Somehow during the daily maelstrom of dealing with Mom's chaotic estate, I managed to save and send the bound volume of "Zionsville Main Street" for months of existence fro 8/8/72 until the end of 1973. Frankly, I'd forgotten that I sent it out. I arose about 5 am this morning and began rummaging through the scant few effects that I mailed out here back in January. Much to my merry surprise, there lay the bound volume, safely packed in its very own box. Oh, the flashbacks snapped, crackled and popped as I trolled through those pages in the pre-dawn of a day 40 years later. What a long and winding road it has been since then.
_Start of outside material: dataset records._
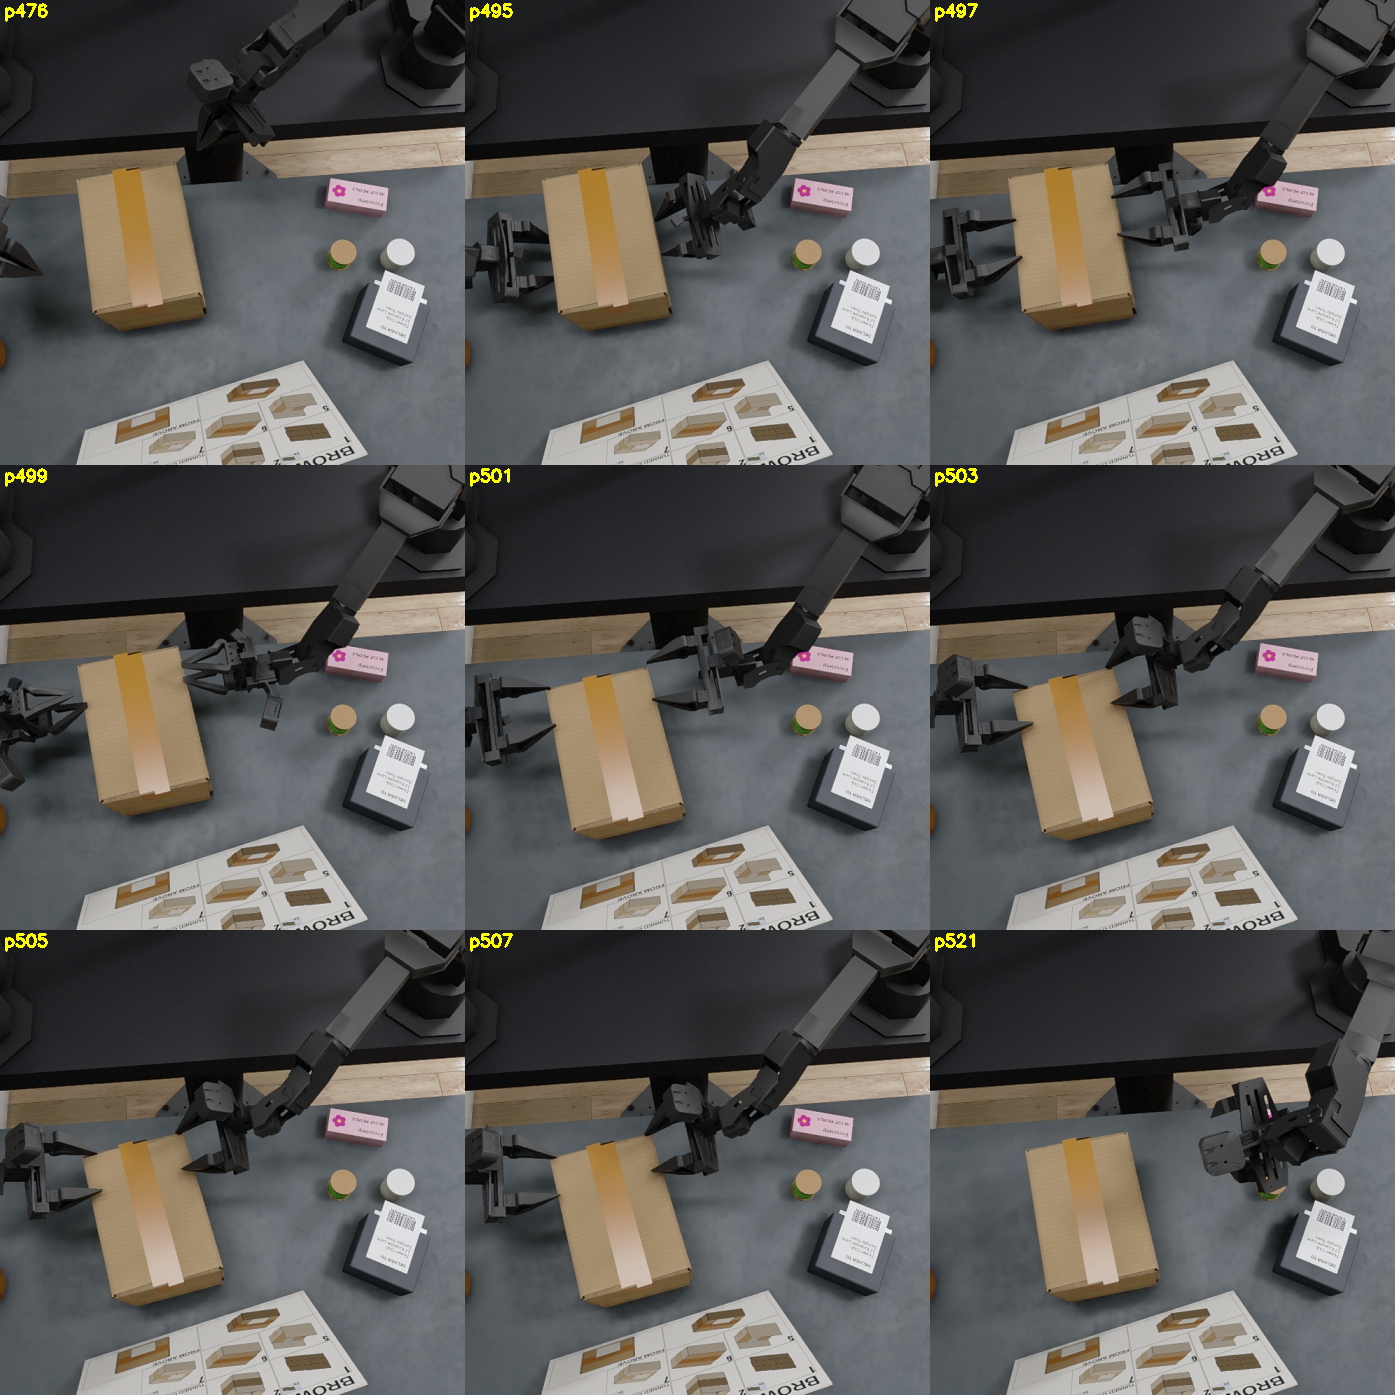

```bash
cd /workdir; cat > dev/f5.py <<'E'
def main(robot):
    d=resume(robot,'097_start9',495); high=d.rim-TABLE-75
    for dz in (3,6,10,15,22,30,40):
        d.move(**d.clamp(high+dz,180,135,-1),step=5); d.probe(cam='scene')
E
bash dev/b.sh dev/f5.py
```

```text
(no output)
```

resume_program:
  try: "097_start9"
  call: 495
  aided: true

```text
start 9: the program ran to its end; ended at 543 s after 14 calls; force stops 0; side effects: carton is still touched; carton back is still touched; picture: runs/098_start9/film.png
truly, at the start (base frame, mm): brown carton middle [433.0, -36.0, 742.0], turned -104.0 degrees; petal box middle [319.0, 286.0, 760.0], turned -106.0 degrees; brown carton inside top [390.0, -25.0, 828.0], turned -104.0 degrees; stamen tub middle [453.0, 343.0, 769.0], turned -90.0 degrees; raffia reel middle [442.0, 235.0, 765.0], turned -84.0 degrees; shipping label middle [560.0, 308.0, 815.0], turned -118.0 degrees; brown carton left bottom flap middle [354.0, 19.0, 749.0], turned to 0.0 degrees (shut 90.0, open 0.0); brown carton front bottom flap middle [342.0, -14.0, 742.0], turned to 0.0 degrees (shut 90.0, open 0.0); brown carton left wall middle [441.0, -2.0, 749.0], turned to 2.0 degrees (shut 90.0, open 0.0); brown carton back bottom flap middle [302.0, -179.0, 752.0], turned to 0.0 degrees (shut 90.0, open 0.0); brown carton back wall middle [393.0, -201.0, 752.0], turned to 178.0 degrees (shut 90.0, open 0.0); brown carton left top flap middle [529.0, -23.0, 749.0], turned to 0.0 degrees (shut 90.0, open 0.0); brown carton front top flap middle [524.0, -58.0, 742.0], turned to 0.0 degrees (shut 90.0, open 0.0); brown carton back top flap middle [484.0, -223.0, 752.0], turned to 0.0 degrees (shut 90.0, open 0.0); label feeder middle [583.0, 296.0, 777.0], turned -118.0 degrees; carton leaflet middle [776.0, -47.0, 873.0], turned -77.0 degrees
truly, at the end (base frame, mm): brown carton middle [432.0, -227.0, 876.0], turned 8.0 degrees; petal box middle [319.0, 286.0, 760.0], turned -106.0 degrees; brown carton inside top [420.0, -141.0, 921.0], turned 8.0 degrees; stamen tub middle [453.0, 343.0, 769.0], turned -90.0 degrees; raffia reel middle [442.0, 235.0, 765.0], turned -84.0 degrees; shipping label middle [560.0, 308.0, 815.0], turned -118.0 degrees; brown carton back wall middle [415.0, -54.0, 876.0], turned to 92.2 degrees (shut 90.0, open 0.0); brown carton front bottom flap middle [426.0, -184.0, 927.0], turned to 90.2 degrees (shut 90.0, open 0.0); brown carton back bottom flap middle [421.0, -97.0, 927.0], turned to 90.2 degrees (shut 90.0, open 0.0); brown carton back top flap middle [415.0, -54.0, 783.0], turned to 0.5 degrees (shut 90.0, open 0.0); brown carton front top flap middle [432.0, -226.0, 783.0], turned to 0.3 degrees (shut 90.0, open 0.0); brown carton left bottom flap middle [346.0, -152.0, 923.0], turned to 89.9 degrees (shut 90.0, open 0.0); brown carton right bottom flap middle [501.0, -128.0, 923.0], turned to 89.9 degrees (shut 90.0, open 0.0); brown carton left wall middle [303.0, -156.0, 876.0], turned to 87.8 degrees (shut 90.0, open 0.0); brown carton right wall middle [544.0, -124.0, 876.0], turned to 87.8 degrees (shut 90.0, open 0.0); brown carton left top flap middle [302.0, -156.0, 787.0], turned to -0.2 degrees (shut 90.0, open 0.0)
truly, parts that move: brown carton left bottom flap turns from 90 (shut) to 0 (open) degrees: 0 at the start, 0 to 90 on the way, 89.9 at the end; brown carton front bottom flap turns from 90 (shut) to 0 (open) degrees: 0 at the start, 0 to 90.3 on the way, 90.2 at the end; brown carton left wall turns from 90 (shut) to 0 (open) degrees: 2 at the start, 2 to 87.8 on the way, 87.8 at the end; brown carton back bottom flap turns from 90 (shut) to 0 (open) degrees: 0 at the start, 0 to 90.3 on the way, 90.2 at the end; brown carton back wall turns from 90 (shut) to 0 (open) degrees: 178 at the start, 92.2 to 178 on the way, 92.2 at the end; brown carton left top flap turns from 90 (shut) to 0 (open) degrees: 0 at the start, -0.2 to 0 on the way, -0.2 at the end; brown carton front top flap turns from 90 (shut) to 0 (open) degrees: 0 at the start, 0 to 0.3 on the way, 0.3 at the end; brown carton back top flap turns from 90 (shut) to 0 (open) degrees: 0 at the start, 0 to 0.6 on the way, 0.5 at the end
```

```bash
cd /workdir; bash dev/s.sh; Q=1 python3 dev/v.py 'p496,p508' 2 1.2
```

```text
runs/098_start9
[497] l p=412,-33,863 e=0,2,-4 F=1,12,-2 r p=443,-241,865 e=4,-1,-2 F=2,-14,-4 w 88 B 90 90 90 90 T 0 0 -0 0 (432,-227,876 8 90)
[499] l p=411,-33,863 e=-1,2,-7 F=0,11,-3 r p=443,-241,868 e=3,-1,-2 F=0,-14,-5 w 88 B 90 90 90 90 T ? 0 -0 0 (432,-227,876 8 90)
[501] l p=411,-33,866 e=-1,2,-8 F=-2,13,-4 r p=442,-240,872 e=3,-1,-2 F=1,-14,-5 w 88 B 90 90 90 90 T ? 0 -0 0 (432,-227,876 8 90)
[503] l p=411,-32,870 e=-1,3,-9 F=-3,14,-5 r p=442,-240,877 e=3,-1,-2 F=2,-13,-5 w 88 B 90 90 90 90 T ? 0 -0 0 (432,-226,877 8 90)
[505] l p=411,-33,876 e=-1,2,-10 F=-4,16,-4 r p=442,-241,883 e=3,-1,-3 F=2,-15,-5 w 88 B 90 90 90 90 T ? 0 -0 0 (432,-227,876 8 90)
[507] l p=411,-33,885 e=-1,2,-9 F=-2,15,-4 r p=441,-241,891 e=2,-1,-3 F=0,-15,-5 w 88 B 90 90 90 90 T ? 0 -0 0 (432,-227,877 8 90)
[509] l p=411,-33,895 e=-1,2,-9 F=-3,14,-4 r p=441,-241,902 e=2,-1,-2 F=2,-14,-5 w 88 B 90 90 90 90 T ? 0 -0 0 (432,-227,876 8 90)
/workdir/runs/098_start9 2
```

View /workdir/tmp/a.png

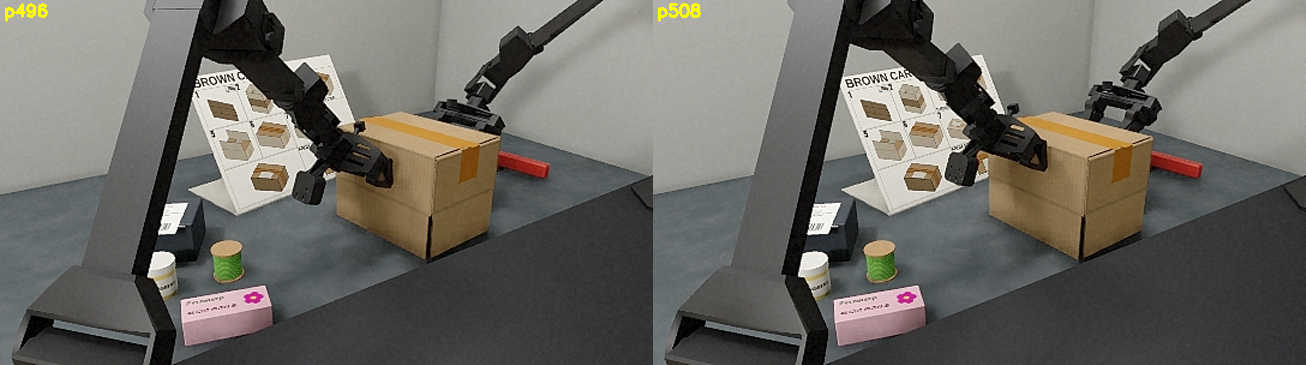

Here are a lot of captioned photos I took this morning as the bound volume lay on our kitchen table. As always, you can click on any of them to see a larger (more readable) version. Many Cheers! jp
It was such a delightful surprise to find this weighty bound volume. It's 3 inches thick.
Such a plain title, such a life-changing 17 months. Ah, the stories this volume could tell.
Note the ad banner across the bottom of the front page. Back then ads on the front page were considered pagan and blasphemous to the true Spirit of Journalistic Integrity. We were too young to know better.
Volume 1, No. 1 --an exercise in both audacity and extreme optimism
I've thought about that day eachAugust 8th ever since. The 40th is Super Special. I never been able to look at a penny without remembering the "one red cent" cost of our newspaper.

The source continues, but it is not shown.